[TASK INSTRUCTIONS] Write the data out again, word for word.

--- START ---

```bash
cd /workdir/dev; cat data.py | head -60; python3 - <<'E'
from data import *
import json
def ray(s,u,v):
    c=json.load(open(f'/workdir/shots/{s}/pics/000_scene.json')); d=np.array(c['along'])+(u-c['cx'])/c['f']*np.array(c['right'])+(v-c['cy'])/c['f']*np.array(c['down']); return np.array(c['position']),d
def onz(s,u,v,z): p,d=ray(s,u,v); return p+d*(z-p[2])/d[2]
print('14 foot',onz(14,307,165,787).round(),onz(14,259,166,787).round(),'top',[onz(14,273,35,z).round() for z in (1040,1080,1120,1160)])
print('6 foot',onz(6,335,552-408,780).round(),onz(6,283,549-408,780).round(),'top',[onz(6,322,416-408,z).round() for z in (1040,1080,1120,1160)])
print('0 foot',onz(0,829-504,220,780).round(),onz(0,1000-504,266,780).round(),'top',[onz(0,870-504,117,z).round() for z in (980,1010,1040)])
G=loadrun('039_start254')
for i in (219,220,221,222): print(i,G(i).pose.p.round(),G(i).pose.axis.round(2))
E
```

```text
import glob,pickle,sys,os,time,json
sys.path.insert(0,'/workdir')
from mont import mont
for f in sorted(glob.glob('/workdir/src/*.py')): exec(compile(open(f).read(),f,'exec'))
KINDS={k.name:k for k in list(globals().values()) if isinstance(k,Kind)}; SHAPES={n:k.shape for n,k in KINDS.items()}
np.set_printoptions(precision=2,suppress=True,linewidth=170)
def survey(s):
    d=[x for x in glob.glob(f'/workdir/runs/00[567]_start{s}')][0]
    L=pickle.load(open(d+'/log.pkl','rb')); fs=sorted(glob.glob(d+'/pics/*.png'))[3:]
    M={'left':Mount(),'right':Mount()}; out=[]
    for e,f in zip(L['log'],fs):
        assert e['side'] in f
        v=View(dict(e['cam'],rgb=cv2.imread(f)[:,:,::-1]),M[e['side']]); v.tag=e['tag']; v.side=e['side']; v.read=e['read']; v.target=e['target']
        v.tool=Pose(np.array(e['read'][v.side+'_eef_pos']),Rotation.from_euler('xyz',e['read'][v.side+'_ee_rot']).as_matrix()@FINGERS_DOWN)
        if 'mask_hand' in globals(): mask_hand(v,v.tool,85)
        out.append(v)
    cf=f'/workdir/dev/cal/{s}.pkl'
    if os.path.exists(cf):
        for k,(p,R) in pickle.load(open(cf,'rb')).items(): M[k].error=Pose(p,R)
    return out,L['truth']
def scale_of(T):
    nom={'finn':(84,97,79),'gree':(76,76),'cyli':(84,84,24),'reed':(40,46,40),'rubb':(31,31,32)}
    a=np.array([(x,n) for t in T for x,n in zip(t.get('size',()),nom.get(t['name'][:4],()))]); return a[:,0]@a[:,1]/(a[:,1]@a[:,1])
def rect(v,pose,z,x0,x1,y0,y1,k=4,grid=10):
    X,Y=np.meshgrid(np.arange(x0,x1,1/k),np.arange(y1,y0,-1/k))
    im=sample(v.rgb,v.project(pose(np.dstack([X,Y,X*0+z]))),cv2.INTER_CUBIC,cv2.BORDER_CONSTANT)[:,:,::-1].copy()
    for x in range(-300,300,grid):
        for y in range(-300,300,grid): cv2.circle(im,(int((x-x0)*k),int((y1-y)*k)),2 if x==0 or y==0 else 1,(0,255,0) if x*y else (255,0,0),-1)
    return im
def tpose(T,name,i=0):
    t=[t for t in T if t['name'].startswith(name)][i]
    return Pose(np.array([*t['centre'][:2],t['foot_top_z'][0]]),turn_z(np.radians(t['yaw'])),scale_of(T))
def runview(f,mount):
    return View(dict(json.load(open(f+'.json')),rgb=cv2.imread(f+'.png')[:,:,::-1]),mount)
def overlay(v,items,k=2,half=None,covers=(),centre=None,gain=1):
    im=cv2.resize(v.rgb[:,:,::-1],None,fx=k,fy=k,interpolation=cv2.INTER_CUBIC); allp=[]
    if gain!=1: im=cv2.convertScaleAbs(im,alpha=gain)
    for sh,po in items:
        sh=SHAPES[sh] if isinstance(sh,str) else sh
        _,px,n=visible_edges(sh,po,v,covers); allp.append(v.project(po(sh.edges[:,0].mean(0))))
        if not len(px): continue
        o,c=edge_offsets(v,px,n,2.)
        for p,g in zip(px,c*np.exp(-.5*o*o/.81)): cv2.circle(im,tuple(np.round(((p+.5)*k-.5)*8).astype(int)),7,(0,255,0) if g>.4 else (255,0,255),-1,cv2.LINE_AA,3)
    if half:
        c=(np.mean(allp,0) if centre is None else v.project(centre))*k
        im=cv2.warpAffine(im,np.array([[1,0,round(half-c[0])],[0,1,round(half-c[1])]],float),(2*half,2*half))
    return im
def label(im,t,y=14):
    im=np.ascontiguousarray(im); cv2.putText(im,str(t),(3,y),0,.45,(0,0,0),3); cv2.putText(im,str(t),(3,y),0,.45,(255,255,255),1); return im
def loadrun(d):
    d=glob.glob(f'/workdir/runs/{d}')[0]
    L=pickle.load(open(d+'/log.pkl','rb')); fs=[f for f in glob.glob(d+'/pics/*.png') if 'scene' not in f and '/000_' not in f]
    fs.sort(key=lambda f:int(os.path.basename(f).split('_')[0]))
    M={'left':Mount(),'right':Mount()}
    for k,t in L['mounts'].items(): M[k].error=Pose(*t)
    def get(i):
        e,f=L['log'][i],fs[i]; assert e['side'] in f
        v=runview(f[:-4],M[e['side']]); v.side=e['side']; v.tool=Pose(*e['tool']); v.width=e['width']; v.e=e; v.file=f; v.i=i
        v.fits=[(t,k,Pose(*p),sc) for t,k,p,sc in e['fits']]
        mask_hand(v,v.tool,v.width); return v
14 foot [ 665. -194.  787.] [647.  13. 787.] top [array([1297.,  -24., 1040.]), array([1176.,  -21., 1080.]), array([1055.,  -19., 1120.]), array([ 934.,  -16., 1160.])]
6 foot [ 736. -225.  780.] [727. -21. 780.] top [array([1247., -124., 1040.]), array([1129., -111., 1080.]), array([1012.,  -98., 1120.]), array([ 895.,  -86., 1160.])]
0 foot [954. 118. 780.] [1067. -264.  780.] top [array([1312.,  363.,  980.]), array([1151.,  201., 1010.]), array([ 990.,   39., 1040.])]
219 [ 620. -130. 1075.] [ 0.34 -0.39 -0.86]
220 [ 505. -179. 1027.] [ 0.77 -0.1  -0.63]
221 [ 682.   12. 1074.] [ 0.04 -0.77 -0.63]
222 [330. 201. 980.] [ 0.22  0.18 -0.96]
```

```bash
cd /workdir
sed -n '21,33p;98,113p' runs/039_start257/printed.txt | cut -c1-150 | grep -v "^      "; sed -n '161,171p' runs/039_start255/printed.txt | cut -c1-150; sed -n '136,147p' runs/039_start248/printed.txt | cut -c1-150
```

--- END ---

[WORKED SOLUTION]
```bash
cd /workdir/dev; cat data.py | head -60; python3 - <<'E'
from data import *
import json
def ray(s,u,v):
    c=json.load(open(f'/workdir/shots/{s}/pics/000_scene.json')); d=np.array(c['along'])+(u-c['cx'])/c['f']*np.array(c['right'])+(v-c['cy'])/c['f']*np.array(c['down']); return np.array(c['position']),d
def onz(s,u,v,z): p,d=ray(s,u,v); return p+d*(z-p[2])/d[2]
print('14 foot',onz(14,307,165,787).round(),onz(14,259,166,787).round(),'top',[onz(14,273,35,z).round() for z in (1040,1080,1120,1160)])
print('6 foot',onz(6,335,552-408,780).round(),onz(6,283,549-408,780).round(),'top',[onz(6,322,416-408,z).round() for z in (1040,1080,1120,1160)])
print('0 foot',onz(0,829-504,220,780).round(),onz(0,1000-504,266,780).round(),'top',[onz(0,870-504,117,z).round() for z in (980,1010,1040)])
G=loadrun('039_start254')
for i in (219,220,221,222): print(i,G(i).pose.p.round(),G(i).pose.axis.round(2))
E
```

```text
import glob,pickle,sys,os,time,json
sys.path.insert(0,'/workdir')
from mont import mont
for f in sorted(glob.glob('/workdir/src/*.py')): exec(compile(open(f).read(),f,'exec'))
KINDS={k.name:k for k in list(globals().values()) if isinstance(k,Kind)}; SHAPES={n:k.shape for n,k in KINDS.items()}
np.set_printoptions(precision=2,suppress=True,linewidth=170)
def survey(s):
    d=[x for x in glob.glob(f'/workdir/runs/00[567]_start{s}')][0]
    L=pickle.load(open(d+'/log.pkl','rb')); fs=sorted(glob.glob(d+'/pics/*.png'))[3:]
    M={'left':Mount(),'right':Mount()}; out=[]
    for e,f in zip(L['log'],fs):
        assert e['side'] in f
        v=View(dict(e['cam'],rgb=cv2.imread(f)[:,:,::-1]),M[e['side']]); v.tag=e['tag']; v.side=e['side']; v.read=e['read']; v.target=e['target']
        v.tool=Pose(np.array(e['read'][v.side+'_eef_pos']),Rotation.from_euler('xyz',e['read'][v.side+'_ee_rot']).as_matrix()@FINGERS_DOWN)
        if 'mask_hand' in globals(): mask_hand(v,v.tool,85)
        out.append(v)
    cf=f'/workdir/dev/cal/{s}.pkl'
    if os.path.exists(cf):
        for k,(p,R) in pickle.load(open(cf,'rb')).items(): M[k].error=Pose(p,R)
    return out,L['truth']
def scale_of(T):
    nom={'finn':(84,97,79),'gree':(76,76),'cyli':(84,84,24),'reed':(40,46,40),'rubb':(31,31,32)}
    a=np.array([(x,n) for t in T for x,n in zip(t.get('size',()),nom.get(t['name'][:4],()))]); return a[:,0]@a[:,1]/(a[:,1]@a[:,1])
def rect(v,pose,z,x0,x1,y0,y1,k=4,grid=10):
    X,Y=np.meshgrid(np.arange(x0,x1,1/k),np.arange(y1,y0,-1/k))
    im=sample(v.rgb,v.project(pose(np.dstack([X,Y,X*0+z]))),cv2.INTER_CUBIC,cv2.BORDER_CONSTANT)[:,:,::-1].copy()
    for x in range(-300,300,grid):
        for y in range(-300,300,grid): cv2.circle(im,(int((x-x0)*k),int((y1-y)*k)),2 if x==0 or y==0 else 1,(0,255,0) if x*y else (255,0,0),-1)
    return im
def tpose(T,name,i=0):
    t=[t for t in T if t['name'].startswith(name)][i]
    return Pose(np.array([*t['centre'][:2],t['foot_top_z'][0]]),turn_z(np.radians(t['yaw'])),scale_of(T))
def runview(f,mount):
    return View(dict(json.load(open(f+'.json')),rgb=cv2.imread(f+'.png')[:,:,::-1]),mount)
def overlay(v,items,k=2,half=None,covers=(),centre=None,gain=1):
    im=cv2.resize(v.rgb[:,:,::-1],None,fx=k,fy=k,interpolation=cv2.INTER_CUBIC); allp=[]
    if gain!=1: im=cv2.convertScaleAbs(im,alpha=gain)
    for sh,po in items:
        sh=SHAPES[sh] if isinstance(sh,str) else sh
        _,px,n=visible_edges(sh,po,v,covers); allp.append(v.project(po(sh.edges[:,0].mean(0))))
        if not len(px): continue
        o,c=edge_offsets(v,px,n,2.)
        for p,g in zip(px,c*np.exp(-.5*o*o/.81)): cv2.circle(im,tuple(np.round(((p+.5)*k-.5)*8).astype(int)),7,(0,255,0) if g>.4 else (255,0,255),-1,cv2.LINE_AA,3)
    if half:
        c=(np.mean(allp,0) if centre is None else v.project(centre))*k
        im=cv2.warpAffine(im,np.array([[1,0,round(half-c[0])],[0,1,round(half-c[1])]],float),(2*half,2*half))
    return im
def label(im,t,y=14):
    im=np.ascontiguousarray(im); cv2.putText(im,str(t),(3,y),0,.45,(0,0,0),3); cv2.putText(im,str(t),(3,y),0,.45,(255,255,255),1); return im
def loadrun(d):
    d=glob.glob(f'/workdir/runs/{d}')[0]
    L=pickle.load(open(d+'/log.pkl','rb')); fs=[f for f in glob.glob(d+'/pics/*.png') if 'scene' not in f and '/000_' not in f]
    fs.sort(key=lambda f:int(os.path.basename(f).split('_')[0]))
    M={'left':Mount(),'right':Mount()}
    for k,t in L['mounts'].items(): M[k].error=Pose(*t)
    def get(i):
        e,f=L['log'][i],fs[i]; assert e['side'] in f
        v=runview(f[:-4],M[e['side']]); v.side=e['side']; v.tool=Pose(*e['tool']); v.width=e['width']; v.e=e; v.file=f; v.i=i
        v.fits=[(t,k,Pose(*p),sc) for t,k,p,sc in e['fits']]
        mask_hand(v,v.tool,v.width); return v
14 foot [ 665. -194.  787.] [647.  13. 787.] top [array([1297.,  -24., 1040.]), array([1176.,  -21., 1080.]), array([1055.,  -19., 1120.]), array([ 934.,  -16., 1160.])]
6 foot [ 736. -225.  780.] [727. -21. 780.] top [array([1247., -124., 1040.]), array([1129., -111., 1080.]), array([1012.,  -98., 1120.]), array([ 895.,  -86., 1160.])]
0 foot [954. 118. 780.] [1067. -264.  780.] top [array([1312.,  363.,  980.]), array([1151.,  201., 1010.]), array([ 990.,   39., 1040.])]
219 [ 620. -130. 1075.] [ 0.34 -0.39 -0.86]
220 [ 505. -179. 1027.] [ 0.77 -0.1  -0.63]
221 [ 682.   12. 1074.] [ 0.04 -0.77 -0.63]
222 [330. 201. 980.] [ 0.22  0.18 -0.96]
```

```bash
cd /workdir
sed -n '21,33p;98,113p' runs/039_start257/printed.txt | cut -c1-150 | grep -v "^      "; sed -n '161,171p' runs/039_start255/printed.txt | cut -c1-150; sed -n '136,147p' runs/039_start248/printed.txt | cut -c1-150
```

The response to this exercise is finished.